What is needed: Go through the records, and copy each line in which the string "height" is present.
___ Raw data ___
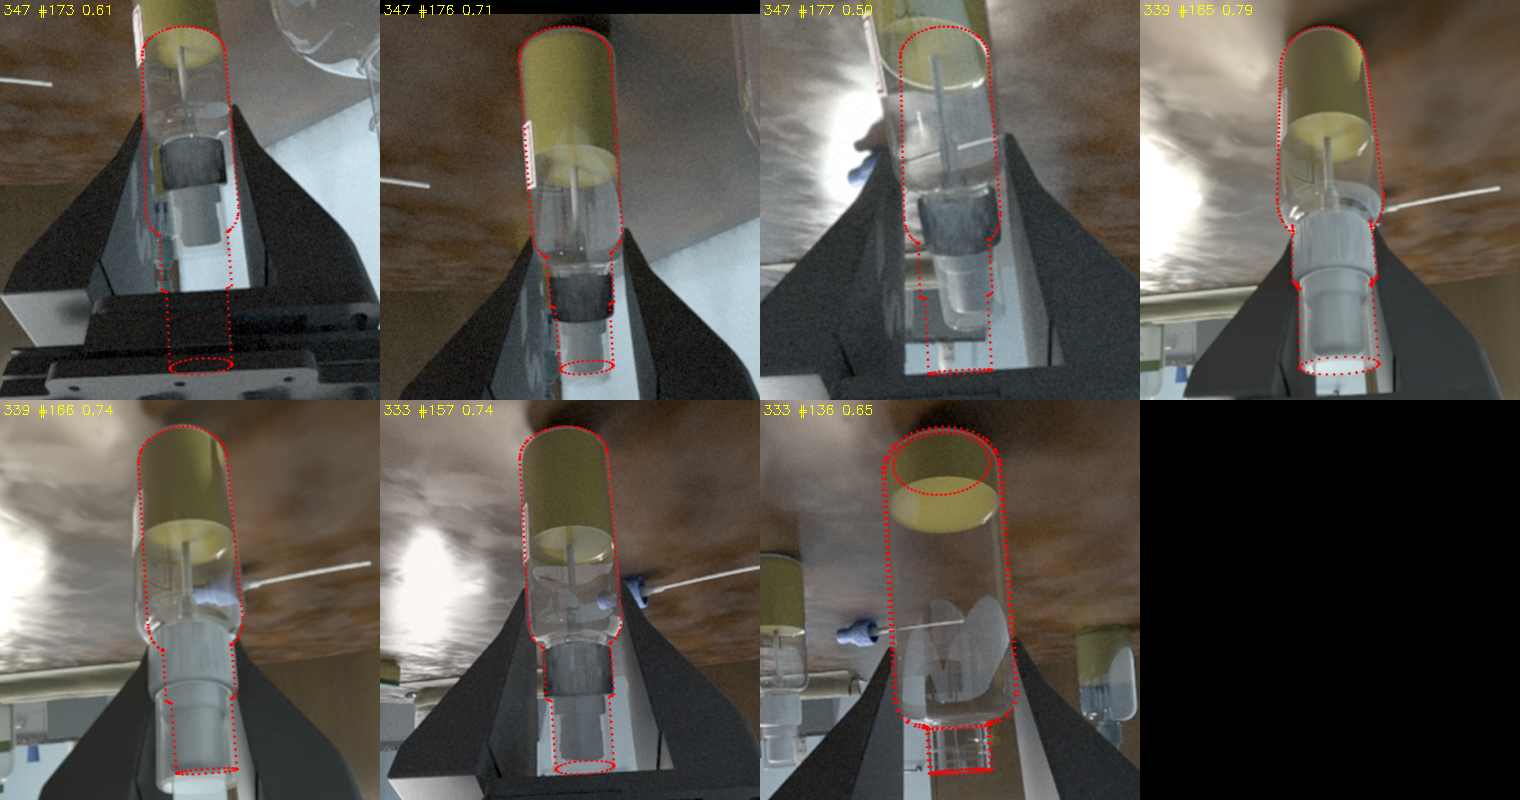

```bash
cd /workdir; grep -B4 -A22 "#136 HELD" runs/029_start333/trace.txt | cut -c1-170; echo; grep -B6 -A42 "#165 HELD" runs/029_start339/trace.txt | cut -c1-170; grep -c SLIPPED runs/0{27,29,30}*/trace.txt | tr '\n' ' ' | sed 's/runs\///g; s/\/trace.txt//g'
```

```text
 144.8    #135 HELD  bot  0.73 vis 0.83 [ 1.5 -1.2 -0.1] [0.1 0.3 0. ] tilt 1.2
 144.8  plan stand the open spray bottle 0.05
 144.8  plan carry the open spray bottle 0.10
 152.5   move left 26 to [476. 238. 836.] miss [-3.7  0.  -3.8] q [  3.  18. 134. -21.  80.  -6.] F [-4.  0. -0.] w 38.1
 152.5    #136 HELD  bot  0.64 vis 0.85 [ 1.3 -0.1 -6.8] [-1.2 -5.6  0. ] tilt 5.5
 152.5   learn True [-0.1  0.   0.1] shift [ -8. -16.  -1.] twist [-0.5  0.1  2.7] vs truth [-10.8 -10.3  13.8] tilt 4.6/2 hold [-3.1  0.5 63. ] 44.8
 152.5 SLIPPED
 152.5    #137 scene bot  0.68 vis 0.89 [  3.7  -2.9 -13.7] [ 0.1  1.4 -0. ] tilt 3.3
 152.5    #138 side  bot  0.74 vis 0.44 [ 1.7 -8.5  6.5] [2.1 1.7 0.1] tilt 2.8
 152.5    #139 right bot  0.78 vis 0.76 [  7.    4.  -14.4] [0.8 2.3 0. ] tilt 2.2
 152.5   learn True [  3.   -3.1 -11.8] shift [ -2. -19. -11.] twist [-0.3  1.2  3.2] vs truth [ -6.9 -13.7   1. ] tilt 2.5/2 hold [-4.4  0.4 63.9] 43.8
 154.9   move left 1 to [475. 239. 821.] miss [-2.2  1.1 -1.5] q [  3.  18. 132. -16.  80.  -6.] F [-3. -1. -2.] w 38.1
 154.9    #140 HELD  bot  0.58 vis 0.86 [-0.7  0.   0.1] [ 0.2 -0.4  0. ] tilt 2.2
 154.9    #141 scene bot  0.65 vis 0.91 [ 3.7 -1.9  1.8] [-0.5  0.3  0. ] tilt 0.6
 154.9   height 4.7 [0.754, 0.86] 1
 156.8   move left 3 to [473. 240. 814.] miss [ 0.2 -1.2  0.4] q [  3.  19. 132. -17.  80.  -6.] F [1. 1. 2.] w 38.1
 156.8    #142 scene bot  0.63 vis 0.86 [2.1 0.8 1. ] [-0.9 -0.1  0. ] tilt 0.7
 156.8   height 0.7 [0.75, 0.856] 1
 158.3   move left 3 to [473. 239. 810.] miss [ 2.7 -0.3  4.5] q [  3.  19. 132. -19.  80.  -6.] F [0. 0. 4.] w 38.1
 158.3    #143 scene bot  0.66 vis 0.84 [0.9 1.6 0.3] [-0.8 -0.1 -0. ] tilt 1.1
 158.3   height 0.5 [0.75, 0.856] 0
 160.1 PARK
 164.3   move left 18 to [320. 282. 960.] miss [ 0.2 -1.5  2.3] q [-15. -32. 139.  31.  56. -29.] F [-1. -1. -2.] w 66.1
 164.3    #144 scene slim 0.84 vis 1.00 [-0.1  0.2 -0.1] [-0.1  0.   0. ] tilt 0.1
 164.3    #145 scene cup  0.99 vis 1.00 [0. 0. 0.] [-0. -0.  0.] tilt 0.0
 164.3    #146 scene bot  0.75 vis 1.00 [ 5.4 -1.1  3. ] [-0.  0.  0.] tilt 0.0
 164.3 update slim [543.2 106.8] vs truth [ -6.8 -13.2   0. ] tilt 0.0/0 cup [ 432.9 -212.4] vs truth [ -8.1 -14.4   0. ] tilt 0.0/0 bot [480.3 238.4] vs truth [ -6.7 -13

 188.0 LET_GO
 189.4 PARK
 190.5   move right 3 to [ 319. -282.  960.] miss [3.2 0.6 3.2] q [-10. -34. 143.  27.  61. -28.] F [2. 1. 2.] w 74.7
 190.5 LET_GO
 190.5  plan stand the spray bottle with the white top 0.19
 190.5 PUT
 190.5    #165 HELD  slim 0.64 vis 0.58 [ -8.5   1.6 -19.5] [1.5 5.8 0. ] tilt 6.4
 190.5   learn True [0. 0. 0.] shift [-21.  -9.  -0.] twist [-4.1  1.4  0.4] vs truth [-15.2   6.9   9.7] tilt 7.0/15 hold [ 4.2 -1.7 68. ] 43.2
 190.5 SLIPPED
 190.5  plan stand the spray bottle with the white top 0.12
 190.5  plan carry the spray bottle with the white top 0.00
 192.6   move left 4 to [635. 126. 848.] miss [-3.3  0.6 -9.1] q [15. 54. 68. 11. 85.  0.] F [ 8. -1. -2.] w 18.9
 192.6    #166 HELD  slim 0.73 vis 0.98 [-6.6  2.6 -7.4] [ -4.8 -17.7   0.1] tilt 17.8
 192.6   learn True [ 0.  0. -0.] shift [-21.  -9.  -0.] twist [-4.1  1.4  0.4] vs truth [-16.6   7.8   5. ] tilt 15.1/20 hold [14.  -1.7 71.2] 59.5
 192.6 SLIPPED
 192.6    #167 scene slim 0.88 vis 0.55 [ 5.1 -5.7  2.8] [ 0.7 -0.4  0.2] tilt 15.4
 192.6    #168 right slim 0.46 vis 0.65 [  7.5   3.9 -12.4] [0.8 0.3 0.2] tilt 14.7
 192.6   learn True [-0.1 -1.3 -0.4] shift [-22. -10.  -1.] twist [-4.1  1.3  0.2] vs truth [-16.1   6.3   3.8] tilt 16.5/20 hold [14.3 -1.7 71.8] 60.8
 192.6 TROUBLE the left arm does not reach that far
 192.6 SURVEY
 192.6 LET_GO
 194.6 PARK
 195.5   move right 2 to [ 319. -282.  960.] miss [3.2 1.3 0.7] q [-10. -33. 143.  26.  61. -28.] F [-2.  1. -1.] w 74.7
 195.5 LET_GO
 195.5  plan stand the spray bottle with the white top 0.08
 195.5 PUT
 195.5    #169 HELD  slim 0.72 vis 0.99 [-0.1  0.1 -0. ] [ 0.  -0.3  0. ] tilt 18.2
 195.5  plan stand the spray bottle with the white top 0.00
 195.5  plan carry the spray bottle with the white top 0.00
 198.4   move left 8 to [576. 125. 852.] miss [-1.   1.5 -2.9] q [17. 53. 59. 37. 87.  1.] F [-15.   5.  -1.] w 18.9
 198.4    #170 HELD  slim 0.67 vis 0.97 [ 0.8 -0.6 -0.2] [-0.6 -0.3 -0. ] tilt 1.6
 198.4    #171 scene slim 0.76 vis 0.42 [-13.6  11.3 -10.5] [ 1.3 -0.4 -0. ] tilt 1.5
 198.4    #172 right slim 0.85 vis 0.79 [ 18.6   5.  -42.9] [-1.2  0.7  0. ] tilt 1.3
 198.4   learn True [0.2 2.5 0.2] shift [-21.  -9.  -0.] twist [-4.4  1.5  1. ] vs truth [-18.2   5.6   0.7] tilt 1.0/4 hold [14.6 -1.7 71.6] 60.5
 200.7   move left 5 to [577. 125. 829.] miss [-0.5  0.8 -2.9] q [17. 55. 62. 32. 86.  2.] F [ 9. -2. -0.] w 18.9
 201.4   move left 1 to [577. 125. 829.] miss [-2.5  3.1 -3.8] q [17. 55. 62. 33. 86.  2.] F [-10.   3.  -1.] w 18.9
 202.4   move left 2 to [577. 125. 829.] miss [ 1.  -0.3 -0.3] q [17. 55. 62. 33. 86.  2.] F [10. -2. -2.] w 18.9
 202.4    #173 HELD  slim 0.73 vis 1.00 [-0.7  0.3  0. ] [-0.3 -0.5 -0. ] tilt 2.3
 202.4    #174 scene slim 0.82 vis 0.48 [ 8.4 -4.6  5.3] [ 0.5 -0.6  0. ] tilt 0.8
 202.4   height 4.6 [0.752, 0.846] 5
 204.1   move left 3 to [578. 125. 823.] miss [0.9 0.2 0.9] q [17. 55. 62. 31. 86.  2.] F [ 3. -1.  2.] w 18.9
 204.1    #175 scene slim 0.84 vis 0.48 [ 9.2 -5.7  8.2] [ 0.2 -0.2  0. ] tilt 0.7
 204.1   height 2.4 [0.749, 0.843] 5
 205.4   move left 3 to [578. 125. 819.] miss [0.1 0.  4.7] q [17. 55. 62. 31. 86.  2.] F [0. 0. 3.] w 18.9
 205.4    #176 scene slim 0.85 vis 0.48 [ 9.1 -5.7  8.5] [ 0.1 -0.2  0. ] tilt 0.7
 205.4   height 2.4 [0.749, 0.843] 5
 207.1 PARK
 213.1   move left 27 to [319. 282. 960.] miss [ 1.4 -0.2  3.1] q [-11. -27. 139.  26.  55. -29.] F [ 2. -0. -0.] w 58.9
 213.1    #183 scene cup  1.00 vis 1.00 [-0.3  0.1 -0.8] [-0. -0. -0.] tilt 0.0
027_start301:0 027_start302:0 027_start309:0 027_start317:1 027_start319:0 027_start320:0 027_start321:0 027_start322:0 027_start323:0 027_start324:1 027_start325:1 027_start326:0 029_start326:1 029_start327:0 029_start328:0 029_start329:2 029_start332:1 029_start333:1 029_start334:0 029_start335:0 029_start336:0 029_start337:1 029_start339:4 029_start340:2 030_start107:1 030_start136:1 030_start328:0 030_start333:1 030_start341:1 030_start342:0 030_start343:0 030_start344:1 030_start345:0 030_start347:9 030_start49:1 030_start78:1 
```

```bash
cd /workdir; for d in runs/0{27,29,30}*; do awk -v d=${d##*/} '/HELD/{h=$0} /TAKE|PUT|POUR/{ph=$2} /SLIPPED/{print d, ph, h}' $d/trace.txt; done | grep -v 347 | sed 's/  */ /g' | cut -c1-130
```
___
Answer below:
 154.9   height 4.7 [0.754, 0.86] 1
 156.8   height 0.7 [0.75, 0.856] 1
 158.3   height 0.5 [0.75, 0.856] 0
 202.4   height 4.6 [0.752, 0.846] 5
 204.1   height 2.4 [0.749, 0.843] 5
 205.4   height 2.4 [0.749, 0.843] 5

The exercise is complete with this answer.